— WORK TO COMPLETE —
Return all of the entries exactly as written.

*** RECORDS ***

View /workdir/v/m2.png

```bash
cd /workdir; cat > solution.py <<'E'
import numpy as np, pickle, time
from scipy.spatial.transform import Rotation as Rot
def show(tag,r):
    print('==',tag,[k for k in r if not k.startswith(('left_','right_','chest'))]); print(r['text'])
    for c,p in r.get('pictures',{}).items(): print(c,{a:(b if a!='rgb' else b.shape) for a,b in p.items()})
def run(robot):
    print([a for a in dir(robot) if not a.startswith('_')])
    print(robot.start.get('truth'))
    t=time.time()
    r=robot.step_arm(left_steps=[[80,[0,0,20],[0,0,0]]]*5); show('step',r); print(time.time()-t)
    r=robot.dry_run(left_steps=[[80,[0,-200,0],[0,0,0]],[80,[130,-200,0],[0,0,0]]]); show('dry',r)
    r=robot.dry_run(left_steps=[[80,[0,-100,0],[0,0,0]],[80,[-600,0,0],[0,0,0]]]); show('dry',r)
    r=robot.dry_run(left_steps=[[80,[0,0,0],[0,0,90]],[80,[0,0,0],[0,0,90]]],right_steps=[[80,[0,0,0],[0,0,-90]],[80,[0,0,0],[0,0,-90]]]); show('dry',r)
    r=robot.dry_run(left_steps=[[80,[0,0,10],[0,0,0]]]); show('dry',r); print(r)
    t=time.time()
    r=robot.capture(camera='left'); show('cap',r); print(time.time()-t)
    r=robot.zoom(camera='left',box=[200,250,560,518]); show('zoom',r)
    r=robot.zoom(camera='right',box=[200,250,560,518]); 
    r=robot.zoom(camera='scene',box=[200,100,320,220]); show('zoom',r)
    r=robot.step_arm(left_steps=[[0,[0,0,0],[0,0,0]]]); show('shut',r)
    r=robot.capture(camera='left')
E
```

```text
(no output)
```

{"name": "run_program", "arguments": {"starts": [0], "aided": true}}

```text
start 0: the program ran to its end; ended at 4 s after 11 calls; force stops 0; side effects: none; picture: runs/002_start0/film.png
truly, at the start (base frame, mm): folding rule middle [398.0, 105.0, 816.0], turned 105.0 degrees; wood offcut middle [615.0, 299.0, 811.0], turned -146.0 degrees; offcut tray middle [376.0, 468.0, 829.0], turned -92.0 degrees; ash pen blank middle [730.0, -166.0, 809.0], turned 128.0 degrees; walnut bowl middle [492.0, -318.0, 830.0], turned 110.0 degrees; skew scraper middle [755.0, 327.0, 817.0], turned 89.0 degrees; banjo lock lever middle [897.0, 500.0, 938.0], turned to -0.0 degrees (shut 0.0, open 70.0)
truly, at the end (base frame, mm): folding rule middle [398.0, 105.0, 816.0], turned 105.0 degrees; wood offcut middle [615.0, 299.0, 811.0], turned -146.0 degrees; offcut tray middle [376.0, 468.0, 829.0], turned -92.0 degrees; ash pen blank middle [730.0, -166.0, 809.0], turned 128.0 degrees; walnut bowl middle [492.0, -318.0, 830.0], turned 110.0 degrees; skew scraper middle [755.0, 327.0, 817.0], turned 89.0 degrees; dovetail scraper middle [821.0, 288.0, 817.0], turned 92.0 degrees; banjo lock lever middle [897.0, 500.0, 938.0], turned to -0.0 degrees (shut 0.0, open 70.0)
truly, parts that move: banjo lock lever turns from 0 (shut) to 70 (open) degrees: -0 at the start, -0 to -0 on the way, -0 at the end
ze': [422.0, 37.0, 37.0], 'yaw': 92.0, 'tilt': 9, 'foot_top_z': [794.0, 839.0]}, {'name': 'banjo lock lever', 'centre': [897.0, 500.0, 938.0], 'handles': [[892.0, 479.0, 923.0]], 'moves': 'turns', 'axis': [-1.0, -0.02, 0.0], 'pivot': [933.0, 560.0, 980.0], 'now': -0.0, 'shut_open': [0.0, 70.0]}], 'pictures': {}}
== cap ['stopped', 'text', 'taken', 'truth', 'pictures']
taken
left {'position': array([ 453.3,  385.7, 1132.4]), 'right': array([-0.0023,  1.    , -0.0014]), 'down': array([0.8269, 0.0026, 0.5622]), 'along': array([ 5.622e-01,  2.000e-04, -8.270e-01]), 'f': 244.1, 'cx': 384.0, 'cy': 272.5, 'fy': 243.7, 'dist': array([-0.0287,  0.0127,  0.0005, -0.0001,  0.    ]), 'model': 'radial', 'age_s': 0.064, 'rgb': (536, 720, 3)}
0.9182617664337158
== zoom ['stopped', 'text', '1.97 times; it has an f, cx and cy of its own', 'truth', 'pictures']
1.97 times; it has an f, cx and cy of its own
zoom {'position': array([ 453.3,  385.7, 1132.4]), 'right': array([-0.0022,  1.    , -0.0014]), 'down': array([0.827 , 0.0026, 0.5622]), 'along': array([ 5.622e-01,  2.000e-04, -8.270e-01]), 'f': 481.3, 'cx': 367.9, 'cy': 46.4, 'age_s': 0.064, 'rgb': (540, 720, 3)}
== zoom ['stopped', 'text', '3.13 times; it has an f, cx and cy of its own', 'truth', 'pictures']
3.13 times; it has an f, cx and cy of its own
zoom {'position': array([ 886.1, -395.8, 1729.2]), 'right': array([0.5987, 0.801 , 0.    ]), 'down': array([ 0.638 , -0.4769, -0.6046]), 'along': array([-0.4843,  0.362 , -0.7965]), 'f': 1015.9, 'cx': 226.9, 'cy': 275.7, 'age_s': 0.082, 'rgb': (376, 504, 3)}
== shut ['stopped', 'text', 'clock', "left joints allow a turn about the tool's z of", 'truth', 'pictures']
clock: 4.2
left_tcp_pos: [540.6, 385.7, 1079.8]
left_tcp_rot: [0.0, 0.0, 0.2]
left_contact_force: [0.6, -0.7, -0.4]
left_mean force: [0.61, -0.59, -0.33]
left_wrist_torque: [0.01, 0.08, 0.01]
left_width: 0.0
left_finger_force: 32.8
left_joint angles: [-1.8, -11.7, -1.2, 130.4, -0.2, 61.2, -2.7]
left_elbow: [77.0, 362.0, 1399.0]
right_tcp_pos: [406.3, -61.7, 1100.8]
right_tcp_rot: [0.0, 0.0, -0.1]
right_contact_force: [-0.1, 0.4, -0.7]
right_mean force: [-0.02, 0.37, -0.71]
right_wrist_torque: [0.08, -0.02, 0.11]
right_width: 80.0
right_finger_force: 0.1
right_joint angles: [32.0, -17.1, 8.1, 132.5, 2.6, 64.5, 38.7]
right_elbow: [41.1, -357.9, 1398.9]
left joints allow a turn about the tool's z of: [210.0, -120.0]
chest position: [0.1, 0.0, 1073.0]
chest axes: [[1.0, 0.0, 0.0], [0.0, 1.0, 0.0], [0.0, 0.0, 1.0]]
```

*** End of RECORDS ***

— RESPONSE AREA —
View /workdir/v/m2.png

```bash
cd /workdir; cat > solution.py <<'E'
import numpy as np, pickle, time
from scipy.spatial.transform import Rotation as Rot
def show(tag,r):
    print('==',tag,[k for k in r if not k.startswith(('left_','right_','chest'))]); print(r['text'])
    for c,p in r.get('pictures',{}).items(): print(c,{a:(b if a!='rgb' else b.shape) for a,b in p.items()})
def run(robot):
    print([a for a in dir(robot) if not a.startswith('_')])
    print(robot.start.get('truth'))
    t=time.time()
    r=robot.step_arm(left_steps=[[80,[0,0,20],[0,0,0]]]*5); show('step',r); print(time.time()-t)
    r=robot.dry_run(left_steps=[[80,[0,-200,0],[0,0,0]],[80,[130,-200,0],[0,0,0]]]); show('dry',r)
    r=robot.dry_run(left_steps=[[80,[0,-100,0],[0,0,0]],[80,[-600,0,0],[0,0,0]]]); show('dry',r)
    r=robot.dry_run(left_steps=[[80,[0,0,0],[0,0,90]],[80,[0,0,0],[0,0,90]]],right_steps=[[80,[0,0,0],[0,0,-90]],[80,[0,0,0],[0,0,-90]]]); show('dry',r)
    r=robot.dry_run(left_steps=[[80,[0,0,10],[0,0,0]]]); show('dry',r); print(r)
    t=time.time()
    r=robot.capture(camera='left'); show('cap',r); print(time.time()-t)
    r=robot.zoom(camera='left',box=[200,250,560,518]); show('zoom',r)
    r=robot.zoom(camera='right',box=[200,250,560,518]); 
    r=robot.zoom(camera='scene',box=[200,100,320,220]); show('zoom',r)
    r=robot.step_arm(left_steps=[[0,[0,0,0],[0,0,0]]]); show('shut',r)
    r=robot.capture(camera='left')
E
```

```text
(no output)
```

{"name": "run_program", "arguments": {"starts": [0], "aided": true}}

```text
start 0: the program ran to its end; ended at 4 s after 11 calls; force stops 0; side effects: none; picture: runs/002_start0/film.png
truly, at the start (base frame, mm): folding rule middle [398.0, 105.0, 816.0], turned 105.0 degrees; wood offcut middle [615.0, 299.0, 811.0], turned -146.0 degrees; offcut tray middle [376.0, 468.0, 829.0], turned -92.0 degrees; ash pen blank middle [730.0, -166.0, 809.0], turned 128.0 degrees; walnut bowl middle [492.0, -318.0, 830.0], turned 110.0 degrees; skew scraper middle [755.0, 327.0, 817.0], turned 89.0 degrees; banjo lock lever middle [897.0, 500.0, 938.0], turned to -0.0 degrees (shut 0.0, open 70.0)
truly, at the end (base frame, mm): folding rule middle [398.0, 105.0, 816.0], turned 105.0 degrees; wood offcut middle [615.0, 299.0, 811.0], turned -146.0 degrees; offcut tray middle [376.0, 468.0, 829.0], turned -92.0 degrees; ash pen blank middle [730.0, -166.0, 809.0], turned 128.0 degrees; walnut bowl middle [492.0, -318.0, 830.0], turned 110.0 degrees; skew scraper middle [755.0, 327.0, 817.0], turned 89.0 degrees; dovetail scraper middle [821.0, 288.0, 817.0], turned 92.0 degrees; banjo lock lever middle [897.0, 500.0, 938.0], turned to -0.0 degrees (shut 0.0, open 70.0)
truly, parts that move: banjo lock lever turns from 0 (shut) to 70 (open) degrees: -0 at the start, -0 to -0 on the way, -0 at the end
ze': [422.0, 37.0, 37.0], 'yaw': 92.0, 'tilt': 9, 'foot_top_z': [794.0, 839.0]}, {'name': 'banjo lock lever', 'centre': [897.0, 500.0, 938.0], 'handles': [[892.0, 479.0, 923.0]], 'moves': 'turns', 'axis': [-1.0, -0.02, 0.0], 'pivot': [933.0, 560.0, 980.0], 'now': -0.0, 'shut_open': [0.0, 70.0]}], 'pictures': {}}
== cap ['stopped', 'text', 'taken', 'truth', 'pictures']
taken
left {'position': array([ 453.3,  385.7, 1132.4]), 'right': array([-0.0023,  1.    , -0.0014]), 'down': array([0.8269, 0.0026, 0.5622]), 'along': array([ 5.622e-01,  2.000e-04, -8.270e-01]), 'f': 244.1, 'cx': 384.0, 'cy': 272.5, 'fy': 243.7, 'dist': array([-0.0287,  0.0127,  0.0005, -0.0001,  0.    ]), 'model': 'radial', 'age_s': 0.064, 'rgb': (536, 720, 3)}
0.9182617664337158
== zoom ['stopped', 'text', '1.97 times; it has an f, cx and cy of its own', 'truth', 'pictures']
1.97 times; it has an f, cx and cy of its own
zoom {'position': array([ 453.3,  385.7, 1132.4]), 'right': array([-0.0022,  1.    , -0.0014]), 'down': array([0.827 , 0.0026, 0.5622]), 'along': array([ 5.622e-01,  2.000e-04, -8.270e-01]), 'f': 481.3, 'cx': 367.9, 'cy': 46.4, 'age_s': 0.064, 'rgb': (540, 720, 3)}
== zoom ['stopped', 'text', '3.13 times; it has an f, cx and cy of its own', 'truth', 'pictures']
3.13 times; it has an f, cx and cy of its own
zoom {'position': array([ 886.1, -395.8, 1729.2]), 'right': array([0.5987, 0.801 , 0.    ]), 'down': array([ 0.638 , -0.4769, -0.6046]), 'along': array([-0.4843,  0.362 , -0.7965]), 'f': 1015.9, 'cx': 226.9, 'cy': 275.7, 'age_s': 0.082, 'rgb': (376, 504, 3)}
== shut ['stopped', 'text', 'clock', "left joints allow a turn about the tool's z of", 'truth', 'pictures']
clock: 4.2
left_tcp_pos: [540.6, 385.7, 1079.8]
left_tcp_rot: [0.0, 0.0, 0.2]
left_contact_force: [0.6, -0.7, -0.4]
left_mean force: [0.61, -0.59, -0.33]
left_wrist_torque: [0.01, 0.08, 0.01]
left_width: 0.0
left_finger_force: 32.8
left_joint angles: [-1.8, -11.7, -1.2, 130.4, -0.2, 61.2, -2.7]
left_elbow: [77.0, 362.0, 1399.0]
right_tcp_pos: [406.3, -61.7, 1100.8]
right_tcp_rot: [0.0, 0.0, -0.1]
right_contact_force: [-0.1, 0.4, -0.7]
right_mean force: [-0.02, 0.37, -0.71]
right_wrist_torque: [0.08, -0.02, 0.11]
right_width: 80.0
right_finger_force: 0.1
right_joint angles: [32.0, -17.1, 8.1, 132.5, 2.6, 64.5, 38.7]
right_elbow: [41.1, -357.9, 1398.9]
left joints allow a turn about the tool's z of: [210.0, -120.0]
chest position: [0.1, 0.0, 1073.0]
chest axes: [[1.0, 0.0, 0.0], [0.0, 1.0, 0.0], [0.0, 0.0, 1.0]]
```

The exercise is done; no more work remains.